Home staging helps us neutralize and get the best photos to maximize the buyer pool.  Remove the photos that are personal and with children in them.  Having your house for sale opens up the potential of allowing complete strangers at odd times into your home.

When interviewing a Realtor to sell your house, safety should be a topic of discussion. Verifying the buyer's identity and loan approval details with the lender before they allow access to your home is a key point of discussion.  Also ask if the Realtor uses a lock box that identifies the agent and company when the lock box is opened.  Your listing Realtor and should always receive an email when the buyer agent enters your home.  This also helps you know what time the realtor arrived so you may gauge when to return home.

Even if you are a seller with a vacant home, there are precautions that should be taken to protect your home and your Realtor.  Call the police department to let them know the house is vacant and ask to be put on a patrol list.   They and your neighbors can monitor any suspicious activity, lights left on, or any maintenance items that need to be taken care of.  Looking vacant attracts unwanted visitors.  The house should be walked through by you or your Realtor at least once a week:

  • Remove buyer agent showing cards
  • Verify doors are locked
  • Verify the temperature in the home
  • Make sure there are no leaks or other concerns. 

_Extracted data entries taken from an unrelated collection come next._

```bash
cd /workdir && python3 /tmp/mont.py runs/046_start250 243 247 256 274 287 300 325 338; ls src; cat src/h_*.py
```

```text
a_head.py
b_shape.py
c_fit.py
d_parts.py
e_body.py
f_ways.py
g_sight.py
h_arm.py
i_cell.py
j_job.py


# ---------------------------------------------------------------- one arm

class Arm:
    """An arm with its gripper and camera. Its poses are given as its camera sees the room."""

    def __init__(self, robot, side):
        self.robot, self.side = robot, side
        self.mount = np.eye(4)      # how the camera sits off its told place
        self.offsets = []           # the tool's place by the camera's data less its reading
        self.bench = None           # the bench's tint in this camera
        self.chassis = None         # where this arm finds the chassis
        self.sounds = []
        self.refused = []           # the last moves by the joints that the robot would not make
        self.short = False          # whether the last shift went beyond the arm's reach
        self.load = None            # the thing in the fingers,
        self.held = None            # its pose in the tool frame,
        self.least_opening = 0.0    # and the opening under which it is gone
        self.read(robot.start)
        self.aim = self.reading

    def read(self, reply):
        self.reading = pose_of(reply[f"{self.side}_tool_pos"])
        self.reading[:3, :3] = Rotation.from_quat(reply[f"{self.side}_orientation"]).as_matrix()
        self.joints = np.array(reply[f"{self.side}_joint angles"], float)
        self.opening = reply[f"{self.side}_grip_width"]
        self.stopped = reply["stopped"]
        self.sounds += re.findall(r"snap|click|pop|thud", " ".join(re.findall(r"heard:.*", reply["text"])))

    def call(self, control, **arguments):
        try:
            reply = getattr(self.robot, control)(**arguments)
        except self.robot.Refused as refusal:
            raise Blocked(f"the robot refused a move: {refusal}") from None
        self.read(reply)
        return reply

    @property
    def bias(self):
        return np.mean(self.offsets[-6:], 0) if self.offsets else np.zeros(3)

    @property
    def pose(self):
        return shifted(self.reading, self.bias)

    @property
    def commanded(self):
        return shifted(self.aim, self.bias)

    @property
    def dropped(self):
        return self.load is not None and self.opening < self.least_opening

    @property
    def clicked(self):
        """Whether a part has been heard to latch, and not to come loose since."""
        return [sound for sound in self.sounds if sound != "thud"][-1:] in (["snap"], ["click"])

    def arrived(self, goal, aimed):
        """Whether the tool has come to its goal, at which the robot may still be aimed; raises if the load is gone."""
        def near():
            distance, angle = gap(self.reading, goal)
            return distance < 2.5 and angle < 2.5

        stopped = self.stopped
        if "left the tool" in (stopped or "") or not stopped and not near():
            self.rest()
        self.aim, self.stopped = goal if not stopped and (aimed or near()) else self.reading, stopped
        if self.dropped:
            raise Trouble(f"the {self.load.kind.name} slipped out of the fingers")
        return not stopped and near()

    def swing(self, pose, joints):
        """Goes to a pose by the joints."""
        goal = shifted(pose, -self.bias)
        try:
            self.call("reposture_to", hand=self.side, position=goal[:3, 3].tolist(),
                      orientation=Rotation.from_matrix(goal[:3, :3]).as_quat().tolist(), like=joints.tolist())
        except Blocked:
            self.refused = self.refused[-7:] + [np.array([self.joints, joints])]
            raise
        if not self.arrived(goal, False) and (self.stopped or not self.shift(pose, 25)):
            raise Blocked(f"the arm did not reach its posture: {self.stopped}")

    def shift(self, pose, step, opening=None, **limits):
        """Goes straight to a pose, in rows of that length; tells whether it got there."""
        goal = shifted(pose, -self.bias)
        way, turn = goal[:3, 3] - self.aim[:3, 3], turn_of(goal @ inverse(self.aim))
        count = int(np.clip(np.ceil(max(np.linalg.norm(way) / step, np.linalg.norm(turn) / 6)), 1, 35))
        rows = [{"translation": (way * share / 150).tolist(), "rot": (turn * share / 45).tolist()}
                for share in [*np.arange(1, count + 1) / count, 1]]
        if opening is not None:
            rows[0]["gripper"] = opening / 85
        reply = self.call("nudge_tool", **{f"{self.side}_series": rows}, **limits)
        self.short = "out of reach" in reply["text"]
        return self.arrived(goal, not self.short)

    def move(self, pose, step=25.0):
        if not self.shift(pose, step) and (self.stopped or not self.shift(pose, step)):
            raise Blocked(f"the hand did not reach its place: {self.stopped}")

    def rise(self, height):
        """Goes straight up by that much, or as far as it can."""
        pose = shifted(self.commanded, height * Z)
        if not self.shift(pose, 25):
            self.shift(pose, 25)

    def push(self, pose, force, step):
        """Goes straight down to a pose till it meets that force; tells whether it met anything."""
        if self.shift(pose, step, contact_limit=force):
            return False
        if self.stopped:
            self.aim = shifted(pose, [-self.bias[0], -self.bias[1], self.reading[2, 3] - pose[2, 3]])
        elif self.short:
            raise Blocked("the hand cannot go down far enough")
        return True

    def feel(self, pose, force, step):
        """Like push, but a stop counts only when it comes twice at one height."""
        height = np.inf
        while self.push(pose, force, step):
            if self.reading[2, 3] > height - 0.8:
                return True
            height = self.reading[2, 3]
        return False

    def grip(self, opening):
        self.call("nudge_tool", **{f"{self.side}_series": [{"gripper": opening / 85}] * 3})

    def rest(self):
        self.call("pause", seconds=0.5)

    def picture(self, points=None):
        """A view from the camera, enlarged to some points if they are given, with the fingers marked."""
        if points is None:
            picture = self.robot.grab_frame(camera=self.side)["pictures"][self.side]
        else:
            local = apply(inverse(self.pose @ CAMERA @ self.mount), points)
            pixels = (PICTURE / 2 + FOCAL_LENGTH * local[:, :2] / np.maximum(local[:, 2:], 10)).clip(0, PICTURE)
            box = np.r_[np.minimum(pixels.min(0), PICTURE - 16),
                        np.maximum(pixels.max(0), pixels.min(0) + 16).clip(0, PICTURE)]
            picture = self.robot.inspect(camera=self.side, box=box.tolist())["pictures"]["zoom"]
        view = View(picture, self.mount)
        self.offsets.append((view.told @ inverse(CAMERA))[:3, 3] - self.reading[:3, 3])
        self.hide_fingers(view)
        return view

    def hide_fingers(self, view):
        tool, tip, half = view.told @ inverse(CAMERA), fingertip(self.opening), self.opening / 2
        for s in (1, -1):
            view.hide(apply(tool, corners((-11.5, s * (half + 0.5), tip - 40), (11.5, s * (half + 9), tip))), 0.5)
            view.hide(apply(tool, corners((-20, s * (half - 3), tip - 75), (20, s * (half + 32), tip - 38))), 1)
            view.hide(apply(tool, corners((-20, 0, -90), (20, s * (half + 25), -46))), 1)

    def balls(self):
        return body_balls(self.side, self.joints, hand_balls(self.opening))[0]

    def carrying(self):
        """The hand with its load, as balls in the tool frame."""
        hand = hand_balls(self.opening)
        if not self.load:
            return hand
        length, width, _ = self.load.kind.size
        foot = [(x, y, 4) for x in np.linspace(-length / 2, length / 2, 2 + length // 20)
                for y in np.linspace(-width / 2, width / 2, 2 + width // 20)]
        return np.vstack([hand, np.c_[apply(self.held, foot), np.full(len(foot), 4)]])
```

One reason I don’t recommend an open house:

Be aware that a public open house invites anyone from a buyer to thieves that may want to harm you.  It is important to ask the Realtor if they host public opens. (I don't for safety reasons). If there is an open house, will they be present personally to protect your home.  Most people don't pick up hitchhikers, yet some agents will allow unapproved buyer showings and public open houses thinking nothing of it.  If you are going to sell your house on your own, ask for written credit approval.  Once you receive it, call the bank to verify the accuracy.  This will also reduce the potential of fraud.  We have all heard the term buyer beware, now it is time to protect the seller as well.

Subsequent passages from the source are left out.